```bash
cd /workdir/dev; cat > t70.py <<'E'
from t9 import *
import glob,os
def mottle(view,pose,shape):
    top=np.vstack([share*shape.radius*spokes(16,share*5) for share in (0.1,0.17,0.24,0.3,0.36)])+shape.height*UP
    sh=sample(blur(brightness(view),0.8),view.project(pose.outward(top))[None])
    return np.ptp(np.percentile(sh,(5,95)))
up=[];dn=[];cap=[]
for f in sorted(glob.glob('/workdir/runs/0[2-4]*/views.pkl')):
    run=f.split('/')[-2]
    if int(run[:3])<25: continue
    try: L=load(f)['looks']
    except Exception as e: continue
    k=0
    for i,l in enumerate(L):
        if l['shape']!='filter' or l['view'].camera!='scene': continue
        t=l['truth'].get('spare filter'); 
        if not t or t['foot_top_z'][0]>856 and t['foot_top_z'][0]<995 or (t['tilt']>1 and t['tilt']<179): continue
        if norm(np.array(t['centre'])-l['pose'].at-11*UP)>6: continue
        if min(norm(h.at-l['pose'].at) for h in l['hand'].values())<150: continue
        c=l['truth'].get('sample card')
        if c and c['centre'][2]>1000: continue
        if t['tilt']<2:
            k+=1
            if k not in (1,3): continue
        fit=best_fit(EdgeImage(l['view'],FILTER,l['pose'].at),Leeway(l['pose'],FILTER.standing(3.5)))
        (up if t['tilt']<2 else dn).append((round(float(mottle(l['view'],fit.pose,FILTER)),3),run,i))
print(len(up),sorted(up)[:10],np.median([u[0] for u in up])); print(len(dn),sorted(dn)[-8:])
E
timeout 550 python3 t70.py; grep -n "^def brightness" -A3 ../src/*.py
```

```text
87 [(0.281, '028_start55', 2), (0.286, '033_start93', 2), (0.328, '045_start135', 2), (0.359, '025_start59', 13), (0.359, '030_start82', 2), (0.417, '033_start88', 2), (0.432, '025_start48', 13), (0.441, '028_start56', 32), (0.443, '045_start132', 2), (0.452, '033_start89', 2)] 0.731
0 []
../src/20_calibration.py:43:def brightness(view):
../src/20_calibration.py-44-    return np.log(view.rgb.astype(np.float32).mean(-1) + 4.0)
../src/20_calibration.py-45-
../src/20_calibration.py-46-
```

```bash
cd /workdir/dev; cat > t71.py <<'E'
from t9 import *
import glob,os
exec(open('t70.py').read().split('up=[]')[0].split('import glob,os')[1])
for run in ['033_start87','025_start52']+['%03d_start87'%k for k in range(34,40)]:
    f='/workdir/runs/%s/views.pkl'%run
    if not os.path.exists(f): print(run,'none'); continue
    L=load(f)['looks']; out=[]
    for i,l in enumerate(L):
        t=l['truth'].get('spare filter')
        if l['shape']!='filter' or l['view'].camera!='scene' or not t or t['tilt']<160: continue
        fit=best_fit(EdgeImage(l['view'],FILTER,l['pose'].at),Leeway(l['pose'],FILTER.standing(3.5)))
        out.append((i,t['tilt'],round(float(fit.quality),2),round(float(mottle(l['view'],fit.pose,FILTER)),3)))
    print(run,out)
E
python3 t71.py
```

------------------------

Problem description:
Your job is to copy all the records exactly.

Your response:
```bash
cd /workdir/dev; cat > t70.py <<'E'
from t9 import *
import glob,os
def mottle(view,pose,shape):
    top=np.vstack([share*shape.radius*spokes(16,share*5) for share in (0.1,0.17,0.24,0.3,0.36)])+shape.height*UP
    sh=sample(blur(brightness(view),0.8),view.project(pose.outward(top))[None])
    return np.ptp(np.percentile(sh,(5,95)))
up=[];dn=[];cap=[]
for f in sorted(glob.glob('/workdir/runs/0[2-4]*/views.pkl')):
    run=f.split('/')[-2]
    if int(run[:3])<25: continue
    try: L=load(f)['looks']
    except Exception as e: continue
    k=0
    for i,l in enumerate(L):
        if l['shape']!='filter' or l['view'].camera!='scene': continue
        t=l['truth'].get('spare filter'); 
        if not t or t['foot_top_z'][0]>856 and t['foot_top_z'][0]<995 or (t['tilt']>1 and t['tilt']<179): continue
        if norm(np.array(t['centre'])-l['pose'].at-11*UP)>6: continue
        if min(norm(h.at-l['pose'].at) for h in l['hand'].values())<150: continue
        c=l['truth'].get('sample card')
        if c and c['centre'][2]>1000: continue
        if t['tilt']<2:
            k+=1
            if k not in (1,3): continue
        fit=best_fit(EdgeImage(l['view'],FILTER,l['pose'].at),Leeway(l['pose'],FILTER.standing(3.5)))
        (up if t['tilt']<2 else dn).append((round(float(mottle(l['view'],fit.pose,FILTER)),3),run,i))
print(len(up),sorted(up)[:10],np.median([u[0] for u in up])); print(len(dn),sorted(dn)[-8:])
E
timeout 550 python3 t70.py; grep -n "^def brightness" -A3 ../src/*.py
```

```text
87 [(0.281, '028_start55', 2), (0.286, '033_start93', 2), (0.328, '045_start135', 2), (0.359, '025_start59', 13), (0.359, '030_start82', 2), (0.417, '033_start88', 2), (0.432, '025_start48', 13), (0.441, '028_start56', 32), (0.443, '045_start132', 2), (0.452, '033_start89', 2)] 0.731
0 []
../src/20_calibration.py:43:def brightness(view):
../src/20_calibration.py-44-    return np.log(view.rgb.astype(np.float32).mean(-1) + 4.0)
../src/20_calibration.py-45-
../src/20_calibration.py-46-
```

```bash
cd /workdir/dev; cat > t71.py <<'E'
from t9 import *
import glob,os
exec(open('t70.py').read().split('up=[]')[0].split('import glob,os')[1])
for run in ['033_start87','025_start52']+['%03d_start87'%k for k in range(34,40)]:
    f='/workdir/runs/%s/views.pkl'%run
    if not os.path.exists(f): print(run,'none'); continue
    L=load(f)['looks']; out=[]
    for i,l in enumerate(L):
        t=l['truth'].get('spare filter')
        if l['shape']!='filter' or l['view'].camera!='scene' or not t or t['tilt']<160: continue
        fit=best_fit(EdgeImage(l['view'],FILTER,l['pose'].at),Leeway(l['pose'],FILTER.standing(3.5)))
        out.append((i,t['tilt'],round(float(fit.quality),2),round(float(mottle(l['view'],fit.pose,FILTER)),3)))
    print(run,out)
E
python3 t71.py
```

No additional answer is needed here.